I say all this to also point out that these past few months have been a cornucopia of things. My youngest son will be transferring to UCLA in the fall. My daughter has been accepted into a Ph.D. program in Virginia. Blessings upon blessings and yet my heart still finds trouble keeping cadence at times when I notice the residue of who I was and what I went through. I'm working on that.


 
Umm, what did you say?!

I'm also processing how to feel when my adoptive mother made a statement questioning a decision my sibling, who is also adopted, made. My mother felt it shaded the family name and said, "Maybe she should use whatever her name was going to be." My brain paused and I blinked as if doing so would clear my ears. I let her know that was a horrible statement to say and she heard that I was calling her horrible. She isn't horrible but that was a horrible statement. That is one of those statements an adoptive parent should not share with anyone, let alone their other adopted child no matter their age. It made me wonder if there was a part of her that has always seen us as separate from her. Did she feel the same way I have felt all these years and although we loved each other, there was still the fact that there was a separation of who we were? Now let me clarify to anyone who just reads this post, I love my mother. I know my mother loves me in her way, she wants all of her kids to have a good life, but I also understand that the way she conveys that hasn't always been the best.

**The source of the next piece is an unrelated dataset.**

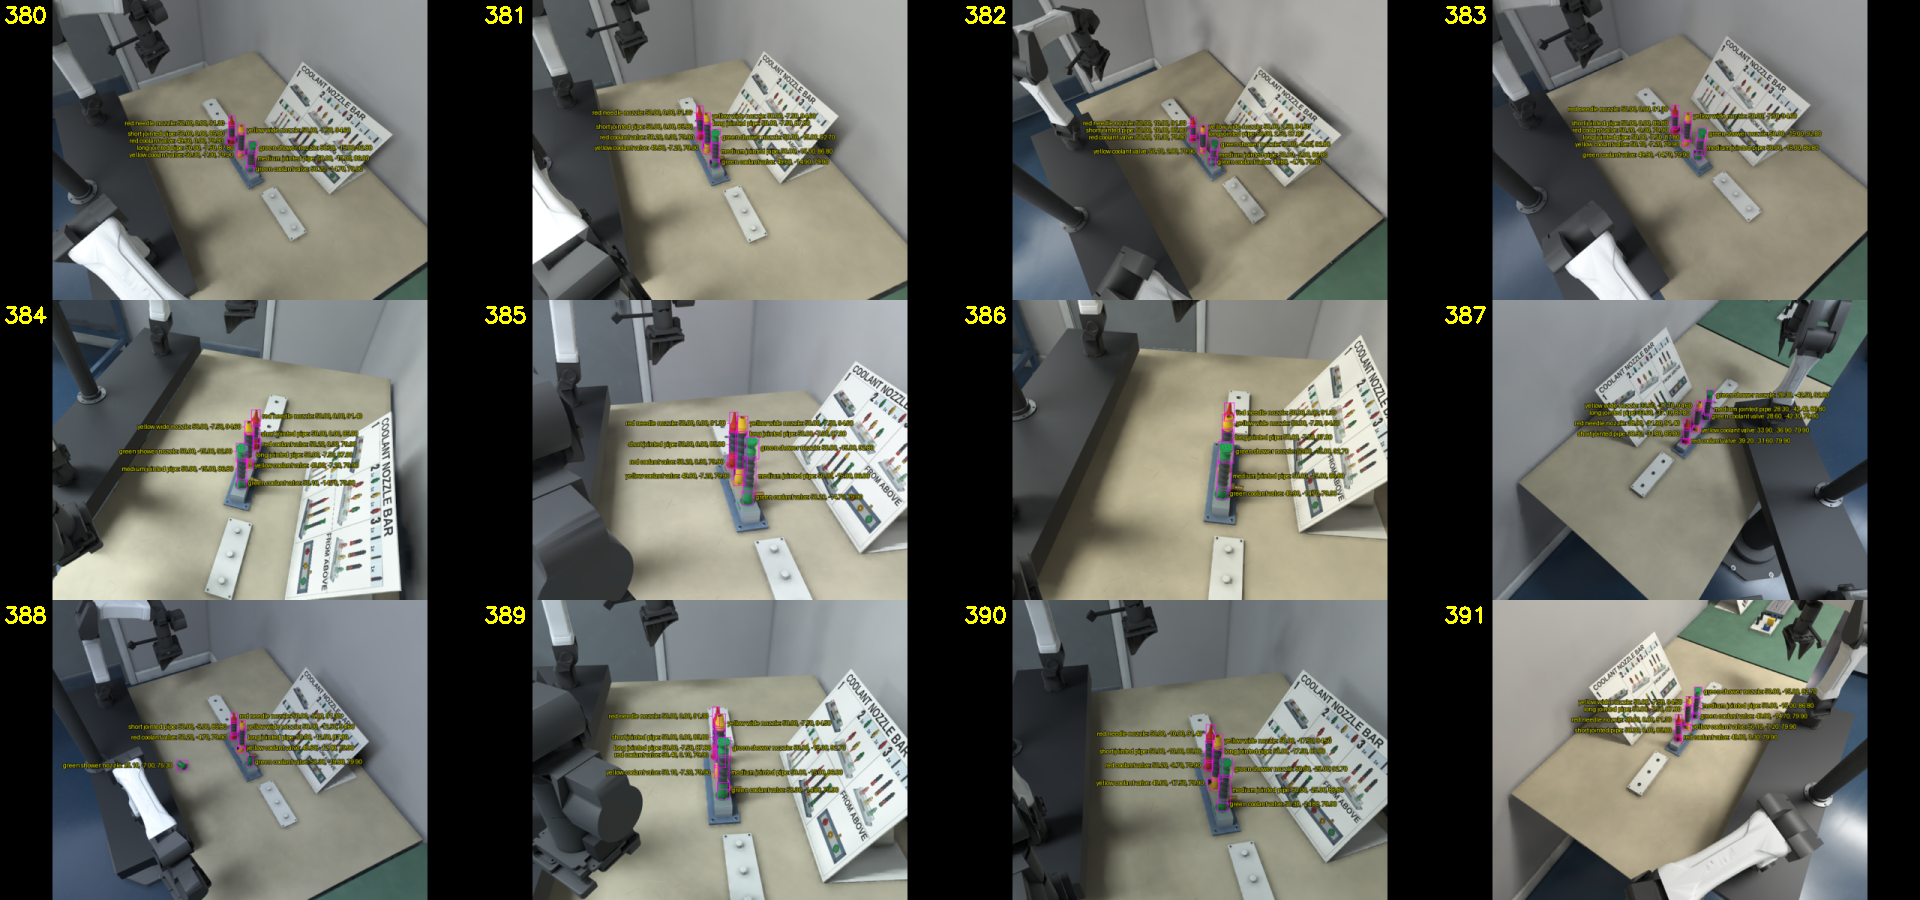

I have also been trying to understand why I feel so disconnected from my birth mother. Is it that I just never envisioned a relationship with her? I always wanted to know my birth mother but my fantasy never extended beyond that. Was it that she was prepared to keep me a secret until I sought her out causing her to choose again? Does the disconnect come from the lies she told me about my father to cover up her embarrassment? Or maybe simply, the disconnection is a product of my inability to attach easily to people. I hate that I feel like I am judging her when I know what it feels like to be a birth mother. Some people you meet have an energy in their spirit that if attached to mine I instantly feel the drag on my energy. Unfortunately, that is how I feel about her. It makes me uncomfortable and I wonder if I am uncomfortable with the woman who carried me for nine months and birthed me, who can I feel comfortable with.

 

I will end this blog with the highlight of my month so far. Mother's Day weekend! I had the opportunity to spend time with my youngest son in California. We spent the weekend touring the UCLA campus and having good mother/son conversations. He took me to dinner and broke out his wallet and advised me I could order whatever I wanted. With him living with his father in San Diego, this was the first Mother's Day weekend we shared in a while.


On Mother's Day as soon as my plane landed, my daughter informed me that I would have 20 minutes once she picked me up and we arrived home to change and be ready for dinner. I was tired and would have been happy with getting some food to go but she was committed to taking me out. As we waited in line at the restaurant debating if we wanted to wait an hour for a table, M, walked in surprising me. I did not know my oldest son was in town.

Needless to say standing there in that moment with my oldest son, and my daughter, after spending the previous days with my youngest son was the absolute best gift I could ask for.

Late May Update- The time has come for the sand holder to be dumped, the residue, the vows, the memories released, from a relationship that could not flourish under the weight of me uncovering pieces of who I am.